El lenguaje dirige el foco de la atención. Hace visibles situaciones concretas y, como sutil contrapartida, corre un tupido velo sobre todo lo demás. La cosa no es inocente. Al parecer, corren tiempos de guerra, de crispación social, de polarización ideológica. En ellos, la batalla por el relato pasa por dominar el arte de la persuasión.
Lo primero es participar. Quien no lo hace, no existe. Quien habla, establece el marco y los términos del debate: ¿Eso que sucede en Palestina es acaso un «conflicto», una «guerra» o un «genocidio»?
La principal función del lenguaje es coordinar la conducta social, no describir el mundo. Ni siquiera es capaz de transmitir con precisión la información visual que se tiene de un árbol. Su abrumadora complejidad se le escapa. De hecho, lo que alguien cree haber visto puede sufrir distorsiones por su culpa.
Hay experimentos ilustrativos al respecto. En uno, se muestra a los voluntarios un vídeo de coches chocando. Luego llega la pregunta: «¿Iban muy rápido cuando se golpearon?» a unos, «¿Iban muy rápido cuando se estrellaron?» a los otros. En función del verbo utilizado, la respuesta varía, al igual que la velocidad que los voluntarios aseguran haber percibido.

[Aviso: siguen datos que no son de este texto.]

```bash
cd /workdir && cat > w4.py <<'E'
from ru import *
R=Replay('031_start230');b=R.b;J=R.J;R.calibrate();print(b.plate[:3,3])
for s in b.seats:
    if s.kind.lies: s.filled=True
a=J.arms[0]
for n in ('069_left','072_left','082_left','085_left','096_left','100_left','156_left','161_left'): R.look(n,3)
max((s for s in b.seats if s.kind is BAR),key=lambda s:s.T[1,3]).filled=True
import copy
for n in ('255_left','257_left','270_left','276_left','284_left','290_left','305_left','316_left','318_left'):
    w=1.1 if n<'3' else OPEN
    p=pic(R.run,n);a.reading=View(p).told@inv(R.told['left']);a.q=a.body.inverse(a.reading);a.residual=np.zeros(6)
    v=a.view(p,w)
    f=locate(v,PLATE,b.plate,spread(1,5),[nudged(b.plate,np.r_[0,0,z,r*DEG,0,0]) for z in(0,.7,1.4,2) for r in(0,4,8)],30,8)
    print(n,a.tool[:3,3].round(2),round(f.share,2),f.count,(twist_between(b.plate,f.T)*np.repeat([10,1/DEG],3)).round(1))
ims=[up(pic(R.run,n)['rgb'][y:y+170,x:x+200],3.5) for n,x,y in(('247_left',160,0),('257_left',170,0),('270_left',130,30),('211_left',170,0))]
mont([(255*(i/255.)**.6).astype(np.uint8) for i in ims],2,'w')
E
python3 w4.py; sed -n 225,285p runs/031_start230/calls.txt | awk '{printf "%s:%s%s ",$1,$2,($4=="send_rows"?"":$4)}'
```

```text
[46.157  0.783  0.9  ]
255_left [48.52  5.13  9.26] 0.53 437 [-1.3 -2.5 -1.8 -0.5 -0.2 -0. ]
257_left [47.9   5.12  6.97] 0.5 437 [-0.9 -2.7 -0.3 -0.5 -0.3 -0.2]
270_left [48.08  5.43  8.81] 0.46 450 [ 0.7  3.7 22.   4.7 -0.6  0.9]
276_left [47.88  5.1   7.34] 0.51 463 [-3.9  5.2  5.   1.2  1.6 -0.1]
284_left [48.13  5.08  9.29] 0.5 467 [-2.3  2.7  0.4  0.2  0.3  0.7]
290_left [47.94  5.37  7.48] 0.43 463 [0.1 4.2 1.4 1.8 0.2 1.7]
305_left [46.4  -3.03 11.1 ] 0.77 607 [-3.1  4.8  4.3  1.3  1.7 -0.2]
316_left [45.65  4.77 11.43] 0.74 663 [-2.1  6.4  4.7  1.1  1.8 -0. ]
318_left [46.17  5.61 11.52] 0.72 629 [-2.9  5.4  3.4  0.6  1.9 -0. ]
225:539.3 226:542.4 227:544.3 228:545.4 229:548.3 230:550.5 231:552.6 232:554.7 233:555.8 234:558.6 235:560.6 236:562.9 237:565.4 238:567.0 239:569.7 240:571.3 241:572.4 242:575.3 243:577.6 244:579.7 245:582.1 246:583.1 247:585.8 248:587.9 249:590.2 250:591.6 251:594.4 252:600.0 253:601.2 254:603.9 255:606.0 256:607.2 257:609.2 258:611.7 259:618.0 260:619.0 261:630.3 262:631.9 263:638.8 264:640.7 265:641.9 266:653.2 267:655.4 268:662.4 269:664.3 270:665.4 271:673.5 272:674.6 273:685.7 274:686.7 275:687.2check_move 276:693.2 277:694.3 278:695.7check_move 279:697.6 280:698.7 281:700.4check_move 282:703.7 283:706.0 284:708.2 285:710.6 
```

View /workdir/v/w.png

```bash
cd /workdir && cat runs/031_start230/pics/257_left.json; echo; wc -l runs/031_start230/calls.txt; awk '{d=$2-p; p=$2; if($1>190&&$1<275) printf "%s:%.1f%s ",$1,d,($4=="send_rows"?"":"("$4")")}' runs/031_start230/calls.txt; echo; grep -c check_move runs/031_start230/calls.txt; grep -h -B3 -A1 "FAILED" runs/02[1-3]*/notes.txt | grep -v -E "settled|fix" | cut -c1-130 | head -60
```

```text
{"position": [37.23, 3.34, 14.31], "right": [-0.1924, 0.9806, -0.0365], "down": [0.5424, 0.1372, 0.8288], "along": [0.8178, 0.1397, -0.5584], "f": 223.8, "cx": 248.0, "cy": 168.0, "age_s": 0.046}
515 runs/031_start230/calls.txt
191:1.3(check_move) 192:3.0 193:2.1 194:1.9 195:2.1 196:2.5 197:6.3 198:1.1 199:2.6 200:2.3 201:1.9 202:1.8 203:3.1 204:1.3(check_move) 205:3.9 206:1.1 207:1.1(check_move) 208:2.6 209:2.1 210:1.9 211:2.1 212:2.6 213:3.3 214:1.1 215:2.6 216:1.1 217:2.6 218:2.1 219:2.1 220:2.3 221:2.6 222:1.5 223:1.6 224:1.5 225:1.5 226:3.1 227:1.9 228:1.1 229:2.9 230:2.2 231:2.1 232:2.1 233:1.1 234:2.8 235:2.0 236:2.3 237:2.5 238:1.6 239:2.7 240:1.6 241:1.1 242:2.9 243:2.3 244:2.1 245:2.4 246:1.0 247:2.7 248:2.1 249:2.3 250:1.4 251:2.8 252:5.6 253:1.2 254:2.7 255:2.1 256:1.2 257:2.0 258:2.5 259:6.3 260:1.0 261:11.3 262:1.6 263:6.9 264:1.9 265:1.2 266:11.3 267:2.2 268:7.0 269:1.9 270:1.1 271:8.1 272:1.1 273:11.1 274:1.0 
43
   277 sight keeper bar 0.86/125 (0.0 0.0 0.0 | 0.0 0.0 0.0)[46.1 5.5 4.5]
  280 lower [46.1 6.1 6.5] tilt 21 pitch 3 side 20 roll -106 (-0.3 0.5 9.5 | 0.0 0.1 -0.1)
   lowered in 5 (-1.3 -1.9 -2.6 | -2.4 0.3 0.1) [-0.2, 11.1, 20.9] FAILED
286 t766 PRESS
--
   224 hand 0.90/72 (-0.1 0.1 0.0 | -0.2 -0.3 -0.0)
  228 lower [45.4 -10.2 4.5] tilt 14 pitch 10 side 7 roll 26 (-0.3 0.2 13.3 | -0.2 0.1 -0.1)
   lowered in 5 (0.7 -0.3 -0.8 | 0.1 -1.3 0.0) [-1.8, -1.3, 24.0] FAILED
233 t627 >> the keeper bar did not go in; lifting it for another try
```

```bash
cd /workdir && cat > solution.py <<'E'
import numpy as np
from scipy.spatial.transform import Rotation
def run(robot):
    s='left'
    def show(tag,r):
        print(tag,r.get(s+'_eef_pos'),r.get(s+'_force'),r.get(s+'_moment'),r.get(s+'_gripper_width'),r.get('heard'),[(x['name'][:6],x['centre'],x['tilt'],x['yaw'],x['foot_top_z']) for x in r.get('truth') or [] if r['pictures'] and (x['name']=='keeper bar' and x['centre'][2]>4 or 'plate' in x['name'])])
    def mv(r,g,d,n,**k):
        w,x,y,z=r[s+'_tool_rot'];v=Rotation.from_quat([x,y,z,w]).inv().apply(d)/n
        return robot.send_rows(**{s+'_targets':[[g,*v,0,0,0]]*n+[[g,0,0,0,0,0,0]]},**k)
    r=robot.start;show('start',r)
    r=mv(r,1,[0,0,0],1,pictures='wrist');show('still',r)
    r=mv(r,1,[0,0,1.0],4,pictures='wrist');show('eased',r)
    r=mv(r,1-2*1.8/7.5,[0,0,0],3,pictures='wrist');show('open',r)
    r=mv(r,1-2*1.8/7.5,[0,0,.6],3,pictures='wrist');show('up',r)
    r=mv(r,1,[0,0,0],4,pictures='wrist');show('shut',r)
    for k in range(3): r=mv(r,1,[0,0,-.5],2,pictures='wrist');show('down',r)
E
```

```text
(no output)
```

Descripciones alternativas de un problema también pueden dar lugar a preferencias dispares.
El lingüista Nick Enfield propuso situaciones similares a la siguiente: diez personas han quedado atrapadas en una cueva que se está inundando. El rescate es sumamente arriesgado y los servicios de emergencias elaboran dos planes. En el A, hay una buena probabilidad de rescatar a tres de esas diez personas atrapadas. En el B, hay una buena probabilidad de que siete de esas diez personas fallezcan. ¿Cuál es preferible? A la vista está que ambos planes son idénticos y, sin embargo, las personas tendemos a preferir la opción A.
El lenguaje afecta igualmente a la memoria. Si se trata de recordar el aspecto de un rostro con el paso del tiempo, y para ello se recurre a una descripción lingüística, es más probable que dicho recuerdo quede alterado por las palabras usadas para caracterizarlo. Lo mejor sería, pues, esforzarse por retener la percepción visual sin más.
Las analogías y las metáforas tampoco son nada inocentes. En un experimento, distintos grupos de voluntarios recibieron sendos informes sobre la delincuencia en una ciudad. En el primero se la comparaba con una «bestia salvaje que nos acecha», mientras que el segundo hablaba de un «virus que nos infecta». La divergencia aparece al buscar una solución: los primeros se decantaban por políticas de fuerza (más policía o penas más duras) a la vez que los segundos apostaban por abordarla como una problemática social (ligada a la pobreza o la educación).
Los ejemplos abundan. Y es que, como ironizó Bertrand Russell, «yo soy firme, tú obstinado y él un idiota cabezón». El lenguaje cautiva como el flautista de Hamelin y, por ello, cuanto más recalemos en él, más podremos controlar la influencia que otros ejercen sobre nosotros.